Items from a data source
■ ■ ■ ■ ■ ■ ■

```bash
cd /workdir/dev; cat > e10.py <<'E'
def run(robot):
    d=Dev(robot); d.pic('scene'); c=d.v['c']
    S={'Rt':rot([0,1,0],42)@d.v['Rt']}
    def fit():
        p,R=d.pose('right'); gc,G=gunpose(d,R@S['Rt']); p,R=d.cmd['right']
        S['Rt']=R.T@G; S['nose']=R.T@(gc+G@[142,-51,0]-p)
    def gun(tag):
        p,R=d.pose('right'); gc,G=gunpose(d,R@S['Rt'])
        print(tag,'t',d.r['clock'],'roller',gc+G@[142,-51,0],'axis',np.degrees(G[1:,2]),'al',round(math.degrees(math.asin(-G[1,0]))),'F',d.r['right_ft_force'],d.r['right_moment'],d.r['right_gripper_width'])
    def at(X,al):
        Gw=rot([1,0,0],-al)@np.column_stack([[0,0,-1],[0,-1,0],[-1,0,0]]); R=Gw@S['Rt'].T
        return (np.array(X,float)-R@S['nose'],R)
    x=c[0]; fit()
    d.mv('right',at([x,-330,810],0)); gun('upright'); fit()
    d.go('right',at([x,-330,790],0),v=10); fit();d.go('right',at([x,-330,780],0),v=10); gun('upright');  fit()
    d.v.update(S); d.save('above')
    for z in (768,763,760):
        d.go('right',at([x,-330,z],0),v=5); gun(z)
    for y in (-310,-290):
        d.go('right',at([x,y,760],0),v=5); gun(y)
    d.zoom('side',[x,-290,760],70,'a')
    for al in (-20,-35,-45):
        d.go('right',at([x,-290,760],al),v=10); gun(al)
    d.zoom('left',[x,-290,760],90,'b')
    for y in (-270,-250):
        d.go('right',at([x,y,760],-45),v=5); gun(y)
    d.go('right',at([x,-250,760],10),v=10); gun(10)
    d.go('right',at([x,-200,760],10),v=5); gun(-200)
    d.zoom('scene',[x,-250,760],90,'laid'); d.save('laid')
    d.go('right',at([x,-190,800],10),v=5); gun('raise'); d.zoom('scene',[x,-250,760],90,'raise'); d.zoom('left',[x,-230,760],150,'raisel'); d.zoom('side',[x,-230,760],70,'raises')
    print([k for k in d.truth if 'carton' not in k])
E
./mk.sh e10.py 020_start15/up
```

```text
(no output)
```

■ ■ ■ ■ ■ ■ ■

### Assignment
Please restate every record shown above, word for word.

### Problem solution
```bash
cd /workdir/dev; cat > e10.py <<'E'
def run(robot):
    d=Dev(robot); d.pic('scene'); c=d.v['c']
    S={'Rt':rot([0,1,0],42)@d.v['Rt']}
    def fit():
        p,R=d.pose('right'); gc,G=gunpose(d,R@S['Rt']); p,R=d.cmd['right']
        S['Rt']=R.T@G; S['nose']=R.T@(gc+G@[142,-51,0]-p)
    def gun(tag):
        p,R=d.pose('right'); gc,G=gunpose(d,R@S['Rt'])
        print(tag,'t',d.r['clock'],'roller',gc+G@[142,-51,0],'axis',np.degrees(G[1:,2]),'al',round(math.degrees(math.asin(-G[1,0]))),'F',d.r['right_ft_force'],d.r['right_moment'],d.r['right_gripper_width'])
    def at(X,al):
        Gw=rot([1,0,0],-al)@np.column_stack([[0,0,-1],[0,-1,0],[-1,0,0]]); R=Gw@S['Rt'].T
        return (np.array(X,float)-R@S['nose'],R)
    x=c[0]; fit()
    d.mv('right',at([x,-330,810],0)); gun('upright'); fit()
    d.go('right',at([x,-330,790],0),v=10); fit();d.go('right',at([x,-330,780],0),v=10); gun('upright');  fit()
    d.v.update(S); d.save('above')
    for z in (768,763,760):
        d.go('right',at([x,-330,z],0),v=5); gun(z)
    for y in (-310,-290):
        d.go('right',at([x,y,760],0),v=5); gun(y)
    d.zoom('side',[x,-290,760],70,'a')
    for al in (-20,-35,-45):
        d.go('right',at([x,-290,760],al),v=10); gun(al)
    d.zoom('left',[x,-290,760],90,'b')
    for y in (-270,-250):
        d.go('right',at([x,y,760],-45),v=5); gun(y)
    d.go('right',at([x,-250,760],10),v=10); gun(10)
    d.go('right',at([x,-200,760],10),v=5); gun(-200)
    d.zoom('scene',[x,-250,760],90,'laid'); d.save('laid')
    d.go('right',at([x,-190,800],10),v=5); gun('raise'); d.zoom('scene',[x,-250,760],90,'raise'); d.zoom('left',[x,-230,760],150,'raisel'); d.zoom('side',[x,-230,760],70,'raises')
    print([k for k in d.truth if 'carton' not in k])
E
./mk.sh e10.py 020_start15/up
```

```text
(no output)
```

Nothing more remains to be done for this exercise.